Extracellular matrix integrity affects the mechanical behaviour of in-situ chondrocytes under compression

Abstract

Cartilage lesions change the microenvironment of cells and may accelerate cartilage degradation through catabolic responses from chondrocytes. In this study, we investigated the effects of structural integrity of the extracellular matrix (ECM) on chondrocytes by comparing the mechanics of cells surrounded by an intact ECM with cells close to a cartilage lesion using experimental and numerical methods. Experimentally, 15% nominal compression was applied to bovine cartilage tissues using a light-transmissible compression system. Target cells in the intact ECM and near lesions were imaged by dual-photon microscopy. Changes in cell morphology (N_cell=32 for both ECM conditions) were quantified. A two-scale (tissue level and cell level) Finite Element (FE) model was also developed. A 15% nominal compression was applied to a non-linear, biphasic tissue model with the corresponding cell level models studied at different radial locations from the centre of the sample in the transient phase and at steady state. We studied the Green-Lagrange strains in the tissue and cells. Experimental and theoretical results indicated that cells near lesions deform less axially than chondrocytes in the intact ECM at steady state. However, cells near lesions experienced large tensile strains in the principal height direction, which are likely associated with non-uniform tissue radial bulging.
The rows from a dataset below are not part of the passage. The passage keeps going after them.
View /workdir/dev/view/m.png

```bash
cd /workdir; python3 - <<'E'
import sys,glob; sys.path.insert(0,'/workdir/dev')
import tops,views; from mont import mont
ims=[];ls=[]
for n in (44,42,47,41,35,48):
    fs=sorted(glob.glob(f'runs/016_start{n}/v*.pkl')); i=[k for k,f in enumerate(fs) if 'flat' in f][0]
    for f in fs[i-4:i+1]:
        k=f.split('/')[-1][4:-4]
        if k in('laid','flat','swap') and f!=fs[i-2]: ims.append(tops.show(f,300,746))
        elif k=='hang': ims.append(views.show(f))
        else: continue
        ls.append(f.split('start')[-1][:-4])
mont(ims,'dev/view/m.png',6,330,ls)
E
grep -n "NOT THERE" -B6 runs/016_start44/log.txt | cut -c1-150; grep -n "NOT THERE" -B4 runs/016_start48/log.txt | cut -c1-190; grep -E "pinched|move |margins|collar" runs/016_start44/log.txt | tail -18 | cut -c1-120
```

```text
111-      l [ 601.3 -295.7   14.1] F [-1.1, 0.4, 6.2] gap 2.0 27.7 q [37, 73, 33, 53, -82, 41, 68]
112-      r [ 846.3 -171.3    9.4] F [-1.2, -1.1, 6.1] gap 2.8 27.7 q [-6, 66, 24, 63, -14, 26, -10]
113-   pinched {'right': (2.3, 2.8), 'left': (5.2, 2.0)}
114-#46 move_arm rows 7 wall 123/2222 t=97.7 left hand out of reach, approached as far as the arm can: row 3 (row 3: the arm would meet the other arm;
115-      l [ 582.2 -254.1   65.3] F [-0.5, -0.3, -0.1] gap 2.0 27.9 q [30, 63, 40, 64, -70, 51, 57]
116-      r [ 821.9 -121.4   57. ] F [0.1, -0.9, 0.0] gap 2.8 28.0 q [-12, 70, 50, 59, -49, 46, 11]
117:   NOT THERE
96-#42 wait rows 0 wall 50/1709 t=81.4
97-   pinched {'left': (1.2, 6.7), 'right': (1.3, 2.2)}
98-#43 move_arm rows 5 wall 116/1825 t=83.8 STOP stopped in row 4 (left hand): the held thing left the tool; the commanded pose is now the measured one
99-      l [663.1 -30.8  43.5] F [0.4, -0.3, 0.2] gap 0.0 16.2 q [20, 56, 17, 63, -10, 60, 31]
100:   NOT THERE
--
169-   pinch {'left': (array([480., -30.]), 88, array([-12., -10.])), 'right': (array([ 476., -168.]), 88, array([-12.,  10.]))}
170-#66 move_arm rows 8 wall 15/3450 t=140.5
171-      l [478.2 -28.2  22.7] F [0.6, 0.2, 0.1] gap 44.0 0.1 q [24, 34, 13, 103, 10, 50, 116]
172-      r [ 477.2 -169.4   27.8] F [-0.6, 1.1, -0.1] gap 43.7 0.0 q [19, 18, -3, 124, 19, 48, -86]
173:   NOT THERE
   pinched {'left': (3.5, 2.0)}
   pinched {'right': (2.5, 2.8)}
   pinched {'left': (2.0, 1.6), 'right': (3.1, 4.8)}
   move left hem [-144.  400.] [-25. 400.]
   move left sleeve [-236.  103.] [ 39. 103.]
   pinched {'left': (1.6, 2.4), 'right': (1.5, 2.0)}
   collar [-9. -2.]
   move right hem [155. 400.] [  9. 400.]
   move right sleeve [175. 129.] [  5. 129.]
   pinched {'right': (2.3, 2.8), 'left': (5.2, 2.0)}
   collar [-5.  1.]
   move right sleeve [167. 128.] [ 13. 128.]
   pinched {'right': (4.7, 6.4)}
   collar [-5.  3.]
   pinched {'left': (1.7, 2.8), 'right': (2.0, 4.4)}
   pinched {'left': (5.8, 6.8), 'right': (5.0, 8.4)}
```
Previous experiments showed that tensile strains of high magnitude cause an up-regulation of digestive enzyme gene expressions. Therefore, we propose that cartilage degradation near tissue lesions may be due to the large tensile strains in the principal height direction applied to cells, thus leading to an up-regulation of catabolic factors.

Introduction

Every day movements of synovial joints occur nearly without friction on a thin layer of articular cartilage covering the ends of bones. Articular cartilage consists of four major components: water (65–80%), collagen fibres (10–20%), proteoglycans (4–7%) and chondrocytes (1–10%) (Mow et al., 1984). The collagen fibres form a structural network that provides tensile strength and structural integrity to the tissue, while proteoglycans (PGs) give the tissue compressive strength through their water-retaining properties (Poole, 1997). Collagen and PGs form the extracellular matrix (ECM) that provides protection for the chondrocytes from excessive deformation during joint loading. Chondrocytes, in turn, maintain the integrity of the ECM by load-dependent release of matrix molecules (Bachrach et al., 1995, Honda et al., 2000, Poole, 1997, Sauerland et al., 2003).

Damage to articular cartilage often leads to joint degeneration and osteoarthritis (OA) (Link et al., 2003), a debilitating disease that causes joint pain and stiffness, and affects the quality of life of many people, especially the elderly (Wieland et al., 2005). Focal cartilage lesions may be found in otherwise healthy people with no symptoms of OA (Cicuttini et al., 2005). Once a lesion is formed, damage seems to spread from the lesion to the rest of the cartilage (Squires et al., 2003) resulting in cartilage erosion (Wang et al., 2006). There is also evidence for the presence of digestive enzymes in the vicinity of tissue lesions (Shlopov et al., 1997), suggesting a change in local chondrocyte behaviour, and an active release of proteolytic enzymes from cells near cartilage lesions (Wieland et al., 2005).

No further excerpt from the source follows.